Ton plus nuancé sur le nucléaire

Dans un scrutin qui a vu la base conservatrice se mobiliser, Ebrahim Raïssi a tenté de rassembler au-delà du cercle des plus ultras en menant une campagne axée sur la lutte contre la pauvreté et la corruption dans un pays épuisé par la crise économique et le poids des sanctions internationales, entrées en vigueur après la sortie unilatérale de l’ancien président américain Donald Trump, en 2018, de l’accord sur le dossier nucléaire de Téhéran.

La colère a conduit une majorité d’Iraniens à boycotter le scrutin, avec un taux d’abstention de 51,2 %, selon des résultats définitifs donnés par le ministère de l’intérieur, qui recense aussi près de 3,7 millions de bulletins blancs ou nuls.

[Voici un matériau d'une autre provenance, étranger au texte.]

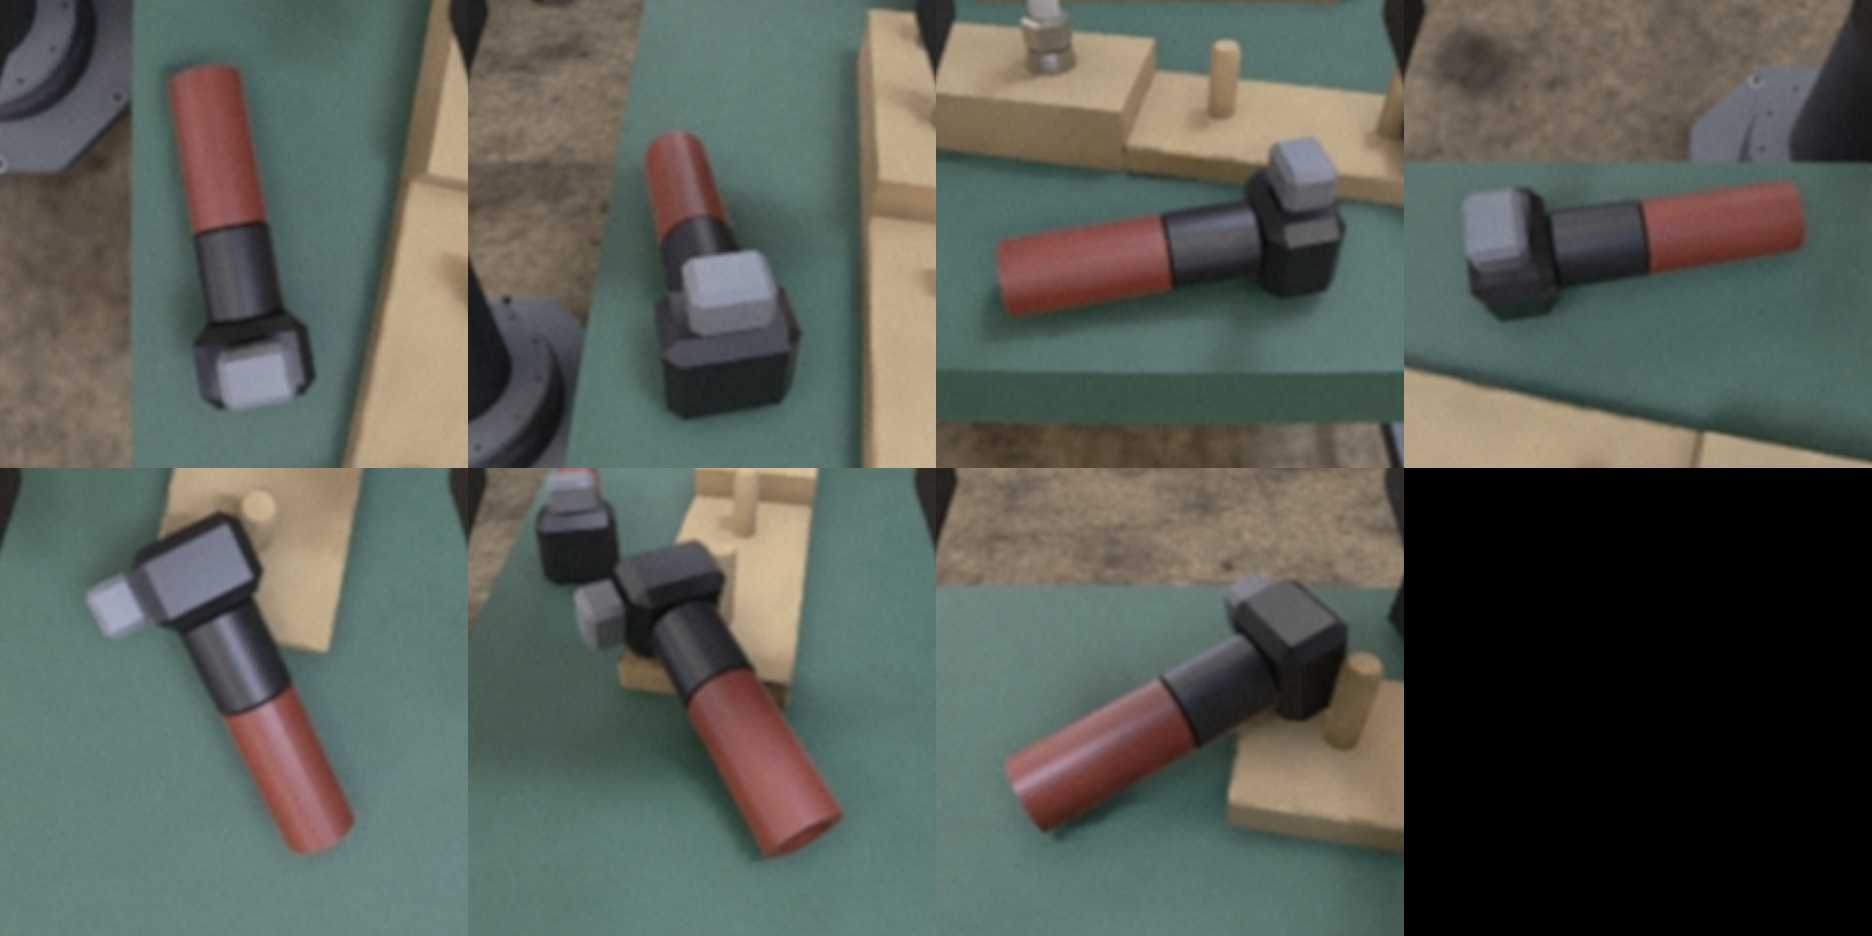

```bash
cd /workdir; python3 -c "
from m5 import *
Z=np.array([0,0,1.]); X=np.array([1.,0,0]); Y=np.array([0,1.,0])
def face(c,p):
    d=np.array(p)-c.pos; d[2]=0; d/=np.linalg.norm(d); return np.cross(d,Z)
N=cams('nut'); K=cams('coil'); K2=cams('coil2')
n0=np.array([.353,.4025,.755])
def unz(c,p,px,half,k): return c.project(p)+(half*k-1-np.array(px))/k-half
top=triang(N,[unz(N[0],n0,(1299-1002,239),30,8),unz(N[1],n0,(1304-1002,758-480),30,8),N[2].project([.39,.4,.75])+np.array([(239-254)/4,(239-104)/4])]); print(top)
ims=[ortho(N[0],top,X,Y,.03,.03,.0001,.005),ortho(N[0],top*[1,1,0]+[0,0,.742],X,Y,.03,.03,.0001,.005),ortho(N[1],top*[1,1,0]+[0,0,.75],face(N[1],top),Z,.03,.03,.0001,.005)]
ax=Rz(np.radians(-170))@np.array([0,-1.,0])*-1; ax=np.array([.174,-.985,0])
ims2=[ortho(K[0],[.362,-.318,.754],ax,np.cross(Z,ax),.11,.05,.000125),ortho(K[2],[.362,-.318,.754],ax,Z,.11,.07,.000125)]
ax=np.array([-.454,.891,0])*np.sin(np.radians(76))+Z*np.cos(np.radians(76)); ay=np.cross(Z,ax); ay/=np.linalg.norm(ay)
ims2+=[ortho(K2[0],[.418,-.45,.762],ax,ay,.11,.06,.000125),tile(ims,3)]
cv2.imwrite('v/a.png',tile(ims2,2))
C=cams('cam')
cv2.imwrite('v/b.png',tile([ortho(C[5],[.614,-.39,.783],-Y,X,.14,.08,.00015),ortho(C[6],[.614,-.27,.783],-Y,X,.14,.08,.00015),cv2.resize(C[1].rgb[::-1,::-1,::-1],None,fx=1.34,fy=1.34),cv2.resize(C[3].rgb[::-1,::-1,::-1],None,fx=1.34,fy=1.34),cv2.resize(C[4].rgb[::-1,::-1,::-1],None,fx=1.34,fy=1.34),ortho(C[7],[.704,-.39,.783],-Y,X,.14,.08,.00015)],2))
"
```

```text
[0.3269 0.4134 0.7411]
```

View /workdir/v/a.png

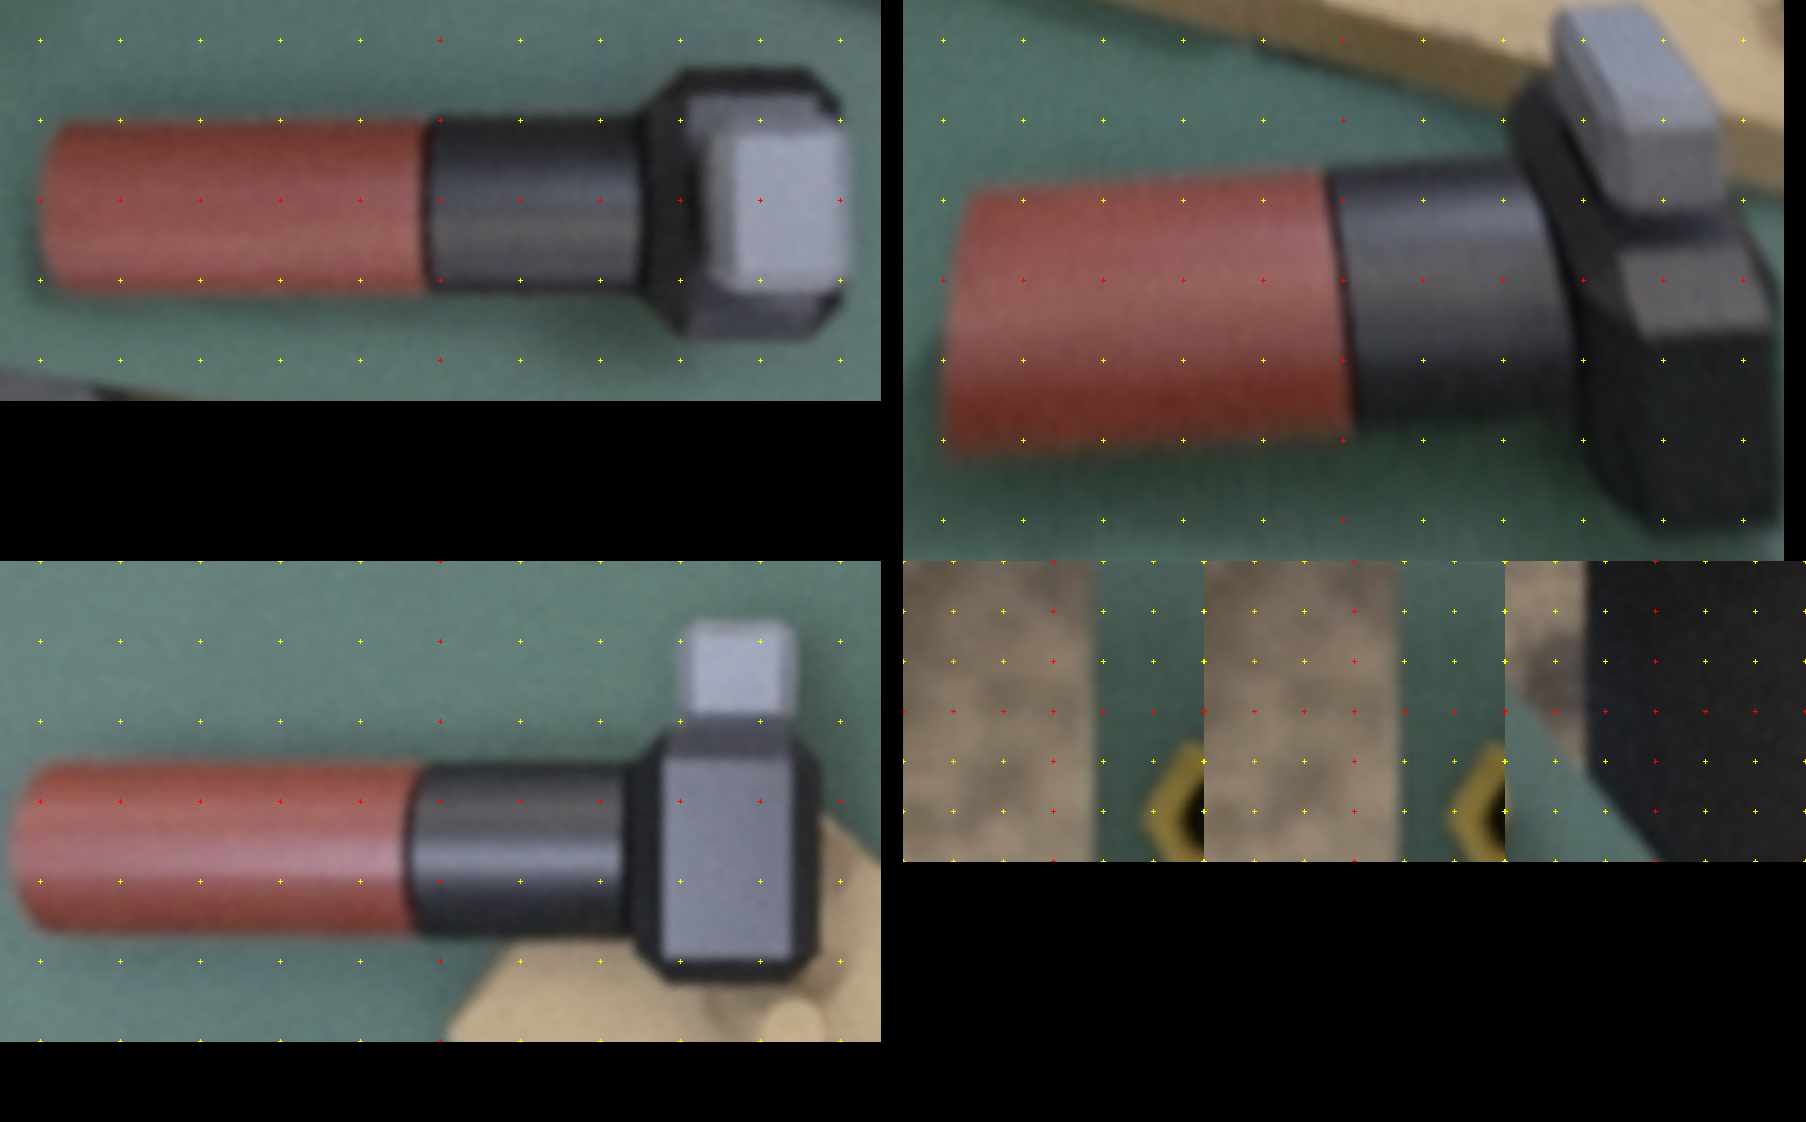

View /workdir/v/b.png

Mais son image d’homme incorruptible l’a servi auprès de ceux qui ont voté. Parmi les Iraniens qui se sont déplacés aux urnes vendredi, nombre d’électeurs rencontrés ont fait le pari de reporter leur voix sur Ebrahim Raïssi dans l’espoir, souvent sans grande illusion, d’une amélioration de leurs conditions de vie. Loin de toute considération sociétale ou religieuse.